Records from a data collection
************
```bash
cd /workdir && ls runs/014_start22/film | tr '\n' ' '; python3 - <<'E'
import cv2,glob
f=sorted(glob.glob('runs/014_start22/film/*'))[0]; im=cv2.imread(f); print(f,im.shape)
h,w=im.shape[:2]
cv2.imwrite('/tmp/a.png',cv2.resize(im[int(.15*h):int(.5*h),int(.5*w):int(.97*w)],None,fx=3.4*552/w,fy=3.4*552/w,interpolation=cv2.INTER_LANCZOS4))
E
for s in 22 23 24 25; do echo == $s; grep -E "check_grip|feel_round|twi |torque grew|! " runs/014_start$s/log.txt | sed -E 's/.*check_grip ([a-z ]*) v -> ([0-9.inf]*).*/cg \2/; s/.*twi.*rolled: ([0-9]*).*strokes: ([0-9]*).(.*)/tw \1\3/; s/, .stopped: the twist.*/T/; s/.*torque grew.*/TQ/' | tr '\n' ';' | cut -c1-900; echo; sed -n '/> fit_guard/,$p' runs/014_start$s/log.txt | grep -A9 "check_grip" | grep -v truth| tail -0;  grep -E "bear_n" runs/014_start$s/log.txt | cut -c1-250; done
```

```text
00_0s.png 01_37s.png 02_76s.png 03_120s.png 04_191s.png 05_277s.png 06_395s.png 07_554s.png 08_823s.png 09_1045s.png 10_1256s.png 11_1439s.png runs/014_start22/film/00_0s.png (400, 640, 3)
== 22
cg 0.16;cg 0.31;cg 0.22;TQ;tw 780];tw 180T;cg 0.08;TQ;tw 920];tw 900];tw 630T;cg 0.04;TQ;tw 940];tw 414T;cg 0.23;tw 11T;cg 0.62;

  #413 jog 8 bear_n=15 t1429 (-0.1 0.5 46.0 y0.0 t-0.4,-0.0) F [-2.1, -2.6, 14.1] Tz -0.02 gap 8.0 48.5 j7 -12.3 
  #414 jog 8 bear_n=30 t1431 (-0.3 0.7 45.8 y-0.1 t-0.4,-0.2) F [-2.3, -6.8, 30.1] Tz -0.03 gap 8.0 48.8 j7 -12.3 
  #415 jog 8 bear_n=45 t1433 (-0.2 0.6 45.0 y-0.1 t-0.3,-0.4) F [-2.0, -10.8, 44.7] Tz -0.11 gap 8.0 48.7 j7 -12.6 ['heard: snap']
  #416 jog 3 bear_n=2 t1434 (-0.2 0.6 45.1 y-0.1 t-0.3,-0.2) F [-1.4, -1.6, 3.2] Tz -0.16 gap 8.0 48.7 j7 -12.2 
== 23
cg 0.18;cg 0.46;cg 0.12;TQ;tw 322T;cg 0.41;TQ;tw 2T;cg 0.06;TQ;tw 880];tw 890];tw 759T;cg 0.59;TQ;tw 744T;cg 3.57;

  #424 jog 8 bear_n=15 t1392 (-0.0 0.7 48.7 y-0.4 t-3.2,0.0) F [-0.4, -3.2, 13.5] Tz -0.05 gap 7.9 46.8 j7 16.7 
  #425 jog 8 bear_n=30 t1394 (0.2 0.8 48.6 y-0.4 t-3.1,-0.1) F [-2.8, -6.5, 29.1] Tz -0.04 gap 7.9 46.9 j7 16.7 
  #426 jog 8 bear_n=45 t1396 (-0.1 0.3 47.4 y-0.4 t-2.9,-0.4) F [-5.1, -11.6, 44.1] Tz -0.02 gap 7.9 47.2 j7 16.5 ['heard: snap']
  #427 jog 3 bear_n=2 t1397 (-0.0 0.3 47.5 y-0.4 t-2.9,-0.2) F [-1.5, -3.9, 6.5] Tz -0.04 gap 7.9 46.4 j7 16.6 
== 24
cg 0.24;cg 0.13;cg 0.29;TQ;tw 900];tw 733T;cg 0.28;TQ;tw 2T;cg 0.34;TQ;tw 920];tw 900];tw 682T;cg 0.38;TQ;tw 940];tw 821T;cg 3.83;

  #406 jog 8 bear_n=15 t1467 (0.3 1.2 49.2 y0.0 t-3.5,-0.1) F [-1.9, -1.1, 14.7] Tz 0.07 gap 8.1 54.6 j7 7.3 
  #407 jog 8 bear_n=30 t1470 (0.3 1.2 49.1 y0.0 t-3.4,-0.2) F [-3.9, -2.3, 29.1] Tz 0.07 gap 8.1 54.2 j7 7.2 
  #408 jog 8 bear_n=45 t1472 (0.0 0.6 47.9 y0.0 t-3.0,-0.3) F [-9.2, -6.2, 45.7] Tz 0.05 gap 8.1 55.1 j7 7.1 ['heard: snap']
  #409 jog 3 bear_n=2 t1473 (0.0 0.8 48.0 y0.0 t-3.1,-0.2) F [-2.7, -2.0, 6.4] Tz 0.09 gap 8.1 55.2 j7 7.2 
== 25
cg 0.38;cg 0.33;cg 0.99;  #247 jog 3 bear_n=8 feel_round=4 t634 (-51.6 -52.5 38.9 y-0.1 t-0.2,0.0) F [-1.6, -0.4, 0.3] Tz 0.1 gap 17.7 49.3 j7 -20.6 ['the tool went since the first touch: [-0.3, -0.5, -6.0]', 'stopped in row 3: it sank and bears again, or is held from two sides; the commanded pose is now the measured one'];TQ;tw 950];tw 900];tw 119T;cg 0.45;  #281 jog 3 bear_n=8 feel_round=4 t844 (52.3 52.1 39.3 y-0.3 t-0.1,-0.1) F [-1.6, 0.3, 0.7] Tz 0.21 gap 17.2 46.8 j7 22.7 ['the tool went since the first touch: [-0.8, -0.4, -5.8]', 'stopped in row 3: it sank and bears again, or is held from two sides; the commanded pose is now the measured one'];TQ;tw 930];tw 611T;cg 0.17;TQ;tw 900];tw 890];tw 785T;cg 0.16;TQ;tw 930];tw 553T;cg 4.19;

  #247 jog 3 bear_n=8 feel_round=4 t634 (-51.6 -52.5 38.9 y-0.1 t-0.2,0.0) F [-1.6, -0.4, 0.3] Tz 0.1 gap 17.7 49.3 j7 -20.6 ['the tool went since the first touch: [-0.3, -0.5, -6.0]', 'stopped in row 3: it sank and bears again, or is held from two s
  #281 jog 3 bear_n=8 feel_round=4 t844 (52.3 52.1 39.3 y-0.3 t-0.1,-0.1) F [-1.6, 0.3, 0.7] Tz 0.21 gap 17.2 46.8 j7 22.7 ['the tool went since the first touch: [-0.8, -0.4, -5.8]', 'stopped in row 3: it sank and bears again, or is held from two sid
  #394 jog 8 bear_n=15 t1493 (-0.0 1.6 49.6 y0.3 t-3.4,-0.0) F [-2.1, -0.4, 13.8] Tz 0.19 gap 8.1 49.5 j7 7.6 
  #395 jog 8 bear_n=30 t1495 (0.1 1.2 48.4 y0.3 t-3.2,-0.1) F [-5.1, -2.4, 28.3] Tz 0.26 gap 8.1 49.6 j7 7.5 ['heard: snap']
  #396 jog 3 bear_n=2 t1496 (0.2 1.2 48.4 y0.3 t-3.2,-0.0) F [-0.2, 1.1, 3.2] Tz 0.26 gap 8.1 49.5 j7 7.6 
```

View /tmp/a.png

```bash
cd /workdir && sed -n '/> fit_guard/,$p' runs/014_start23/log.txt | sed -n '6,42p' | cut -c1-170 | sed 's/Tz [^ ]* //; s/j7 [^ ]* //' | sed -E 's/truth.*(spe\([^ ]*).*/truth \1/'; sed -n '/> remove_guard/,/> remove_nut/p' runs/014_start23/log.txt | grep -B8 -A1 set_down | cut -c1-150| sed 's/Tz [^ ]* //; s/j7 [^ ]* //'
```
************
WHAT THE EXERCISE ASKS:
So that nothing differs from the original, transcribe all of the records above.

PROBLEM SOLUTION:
```bash
cd /workdir && ls runs/014_start22/film | tr '\n' ' '; python3 - <<'E'
import cv2,glob
f=sorted(glob.glob('runs/014_start22/film/*'))[0]; im=cv2.imread(f); print(f,im.shape)
h,w=im.shape[:2]
cv2.imwrite('/tmp/a.png',cv2.resize(im[int(.15*h):int(.5*h),int(.5*w):int(.97*w)],None,fx=3.4*552/w,fy=3.4*552/w,interpolation=cv2.INTER_LANCZOS4))
E
for s in 22 23 24 25; do echo == $s; grep -E "check_grip|feel_round|twi |torque grew|! " runs/014_start$s/log.txt | sed -E 's/.*check_grip ([a-z ]*) v -> ([0-9.inf]*).*/cg \2/; s/.*twi.*rolled: ([0-9]*).*strokes: ([0-9]*).(.*)/tw \1\3/; s/, .stopped: the twist.*/T/; s/.*torque grew.*/TQ/' | tr '\n' ';' | cut -c1-900; echo; sed -n '/> fit_guard/,$p' runs/014_start$s/log.txt | grep -A9 "check_grip" | grep -v truth| tail -0;  grep -E "bear_n" runs/014_start$s/log.txt | cut -c1-250; done
```

```text
00_0s.png 01_37s.png 02_76s.png 03_120s.png 04_191s.png 05_277s.png 06_395s.png 07_554s.png 08_823s.png 09_1045s.png 10_1256s.png 11_1439s.png runs/014_start22/film/00_0s.png (400, 640, 3)
== 22
cg 0.16;cg 0.31;cg 0.22;TQ;tw 780];tw 180T;cg 0.08;TQ;tw 920];tw 900];tw 630T;cg 0.04;TQ;tw 940];tw 414T;cg 0.23;tw 11T;cg 0.62;

  #413 jog 8 bear_n=15 t1429 (-0.1 0.5 46.0 y0.0 t-0.4,-0.0) F [-2.1, -2.6, 14.1] Tz -0.02 gap 8.0 48.5 j7 -12.3 
  #414 jog 8 bear_n=30 t1431 (-0.3 0.7 45.8 y-0.1 t-0.4,-0.2) F [-2.3, -6.8, 30.1] Tz -0.03 gap 8.0 48.8 j7 -12.3 
  #415 jog 8 bear_n=45 t1433 (-0.2 0.6 45.0 y-0.1 t-0.3,-0.4) F [-2.0, -10.8, 44.7] Tz -0.11 gap 8.0 48.7 j7 -12.6 ['heard: snap']
  #416 jog 3 bear_n=2 t1434 (-0.2 0.6 45.1 y-0.1 t-0.3,-0.2) F [-1.4, -1.6, 3.2] Tz -0.16 gap 8.0 48.7 j7 -12.2 
== 23
cg 0.18;cg 0.46;cg 0.12;TQ;tw 322T;cg 0.41;TQ;tw 2T;cg 0.06;TQ;tw 880];tw 890];tw 759T;cg 0.59;TQ;tw 744T;cg 3.57;

  #424 jog 8 bear_n=15 t1392 (-0.0 0.7 48.7 y-0.4 t-3.2,0.0) F [-0.4, -3.2, 13.5] Tz -0.05 gap 7.9 46.8 j7 16.7 
  #425 jog 8 bear_n=30 t1394 (0.2 0.8 48.6 y-0.4 t-3.1,-0.1) F [-2.8, -6.5, 29.1] Tz -0.04 gap 7.9 46.9 j7 16.7 
  #426 jog 8 bear_n=45 t1396 (-0.1 0.3 47.4 y-0.4 t-2.9,-0.4) F [-5.1, -11.6, 44.1] Tz -0.02 gap 7.9 47.2 j7 16.5 ['heard: snap']
  #427 jog 3 bear_n=2 t1397 (-0.0 0.3 47.5 y-0.4 t-2.9,-0.2) F [-1.5, -3.9, 6.5] Tz -0.04 gap 7.9 46.4 j7 16.6 
== 24
cg 0.24;cg 0.13;cg 0.29;TQ;tw 900];tw 733T;cg 0.28;TQ;tw 2T;cg 0.34;TQ;tw 920];tw 900];tw 682T;cg 0.38;TQ;tw 940];tw 821T;cg 3.83;

  #406 jog 8 bear_n=15 t1467 (0.3 1.2 49.2 y0.0 t-3.5,-0.1) F [-1.9, -1.1, 14.7] Tz 0.07 gap 8.1 54.6 j7 7.3 
  #407 jog 8 bear_n=30 t1470 (0.3 1.2 49.1 y0.0 t-3.4,-0.2) F [-3.9, -2.3, 29.1] Tz 0.07 gap 8.1 54.2 j7 7.2 
  #408 jog 8 bear_n=45 t1472 (0.0 0.6 47.9 y0.0 t-3.0,-0.3) F [-9.2, -6.2, 45.7] Tz 0.05 gap 8.1 55.1 j7 7.1 ['heard: snap']
  #409 jog 3 bear_n=2 t1473 (0.0 0.8 48.0 y0.0 t-3.1,-0.2) F [-2.7, -2.0, 6.4] Tz 0.09 gap 8.1 55.2 j7 7.2 
== 25
cg 0.38;cg 0.33;cg 0.99;  #247 jog 3 bear_n=8 feel_round=4 t634 (-51.6 -52.5 38.9 y-0.1 t-0.2,0.0) F [-1.6, -0.4, 0.3] Tz 0.1 gap 17.7 49.3 j7 -20.6 ['the tool went since the first touch: [-0.3, -0.5, -6.0]', 'stopped in row 3: it sank and bears again, or is held from two sides; the commanded pose is now the measured one'];TQ;tw 950];tw 900];tw 119T;cg 0.45;  #281 jog 3 bear_n=8 feel_round=4 t844 (52.3 52.1 39.3 y-0.3 t-0.1,-0.1) F [-1.6, 0.3, 0.7] Tz 0.21 gap 17.2 46.8 j7 22.7 ['the tool went since the first touch: [-0.8, -0.4, -5.8]', 'stopped in row 3: it sank and bears again, or is held from two sides; the commanded pose is now the measured one'];TQ;tw 930];tw 611T;cg 0.17;TQ;tw 900];tw 890];tw 785T;cg 0.16;TQ;tw 930];tw 553T;cg 4.19;

  #247 jog 3 bear_n=8 feel_round=4 t634 (-51.6 -52.5 38.9 y-0.1 t-0.2,0.0) F [-1.6, -0.4, 0.3] Tz 0.1 gap 17.7 49.3 j7 -20.6 ['the tool went since the first touch: [-0.3, -0.5, -6.0]', 'stopped in row 3: it sank and bears again, or is held from two s
  #281 jog 3 bear_n=8 feel_round=4 t844 (52.3 52.1 39.3 y-0.3 t-0.1,-0.1) F [-1.6, 0.3, 0.7] Tz 0.21 gap 17.2 46.8 j7 22.7 ['the tool went since the first touch: [-0.8, -0.4, -5.8]', 'stopped in row 3: it sank and bears again, or is held from two sid
  #394 jog 8 bear_n=15 t1493 (-0.0 1.6 49.6 y0.3 t-3.4,-0.0) F [-2.1, -0.4, 13.8] Tz 0.19 gap 8.1 49.5 j7 7.6 
  #395 jog 8 bear_n=30 t1495 (0.1 1.2 48.4 y0.3 t-3.2,-0.1) F [-5.1, -2.4, 28.3] Tz 0.26 gap 8.1 49.6 j7 7.5 ['heard: snap']
  #396 jog 3 bear_n=2 t1496 (0.2 1.2 48.4 y0.3 t-3.2,-0.0) F [-0.2, 1.1, 3.2] Tz 0.26 gap 8.1 49.5 j7 7.6 
```

View /tmp/a.png

```bash
cd /workdir && sed -n '/> fit_guard/,$p' runs/014_start23/log.txt | sed -n '6,42p' | cut -c1-170 | sed 's/Tz [^ ]* //; s/j7 [^ ]* //' | sed -E 's/truth.*(spe\([^ ]*).*/truth \1/'; sed -n '/> remove_guard/,/> remove_nut/p' runs/014_start23/log.txt | grep -B8 -A1 set_down | cut -c1-150| sed 's/Tz [^ ]* //; s/j7 [^ ]* //'
```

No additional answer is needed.